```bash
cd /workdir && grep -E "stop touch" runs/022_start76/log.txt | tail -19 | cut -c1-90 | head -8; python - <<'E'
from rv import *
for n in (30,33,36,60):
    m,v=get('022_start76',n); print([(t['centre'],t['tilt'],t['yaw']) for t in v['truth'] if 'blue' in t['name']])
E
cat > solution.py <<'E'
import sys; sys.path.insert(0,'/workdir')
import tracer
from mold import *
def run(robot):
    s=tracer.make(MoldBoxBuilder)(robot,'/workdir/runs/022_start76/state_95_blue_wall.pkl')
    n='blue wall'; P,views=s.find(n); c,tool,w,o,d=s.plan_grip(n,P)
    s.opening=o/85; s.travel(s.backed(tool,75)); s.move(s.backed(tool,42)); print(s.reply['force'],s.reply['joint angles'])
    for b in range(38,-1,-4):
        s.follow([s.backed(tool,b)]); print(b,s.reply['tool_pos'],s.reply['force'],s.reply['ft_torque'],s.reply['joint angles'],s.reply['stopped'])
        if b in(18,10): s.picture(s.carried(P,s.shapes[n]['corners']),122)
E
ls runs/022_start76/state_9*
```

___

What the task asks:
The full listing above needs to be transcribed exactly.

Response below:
```bash
cd /workdir && grep -E "stop touch" runs/022_start76/log.txt | tail -19 | cut -c1-90 | head -8; python - <<'E'
from rv import *
for n in (30,33,36,60):
    m,v=get('022_start76',n); print([(t['centre'],t['tilt'],t['yaw']) for t in v['truth'] if 'blue' in t['name']])
E
cat > solution.py <<'E'
import sys; sys.path.insert(0,'/workdir')
import tracer
from mold import *
def run(robot):
    s=tracer.make(MoldBoxBuilder)(robot,'/workdir/runs/022_start76/state_95_blue_wall.pkl')
    n='blue wall'; P,views=s.find(n); c,tool,w,o,d=s.plan_grip(n,P)
    s.opening=o/85; s.travel(s.backed(tool,75)); s.move(s.backed(tool,42)); print(s.reply['force'],s.reply['joint angles'])
    for b in range(38,-1,-4):
        s.follow([s.backed(tool,b)]); print(b,s.reply['tool_pos'],s.reply['force'],s.reply['ft_torque'],s.reply['joint angles'],s.reply['stopped'])
        if b in(18,10): s.picture(s.carried(P,s.shapes[n]['corners']),122)
E
ls runs/022_start76/state_9*
```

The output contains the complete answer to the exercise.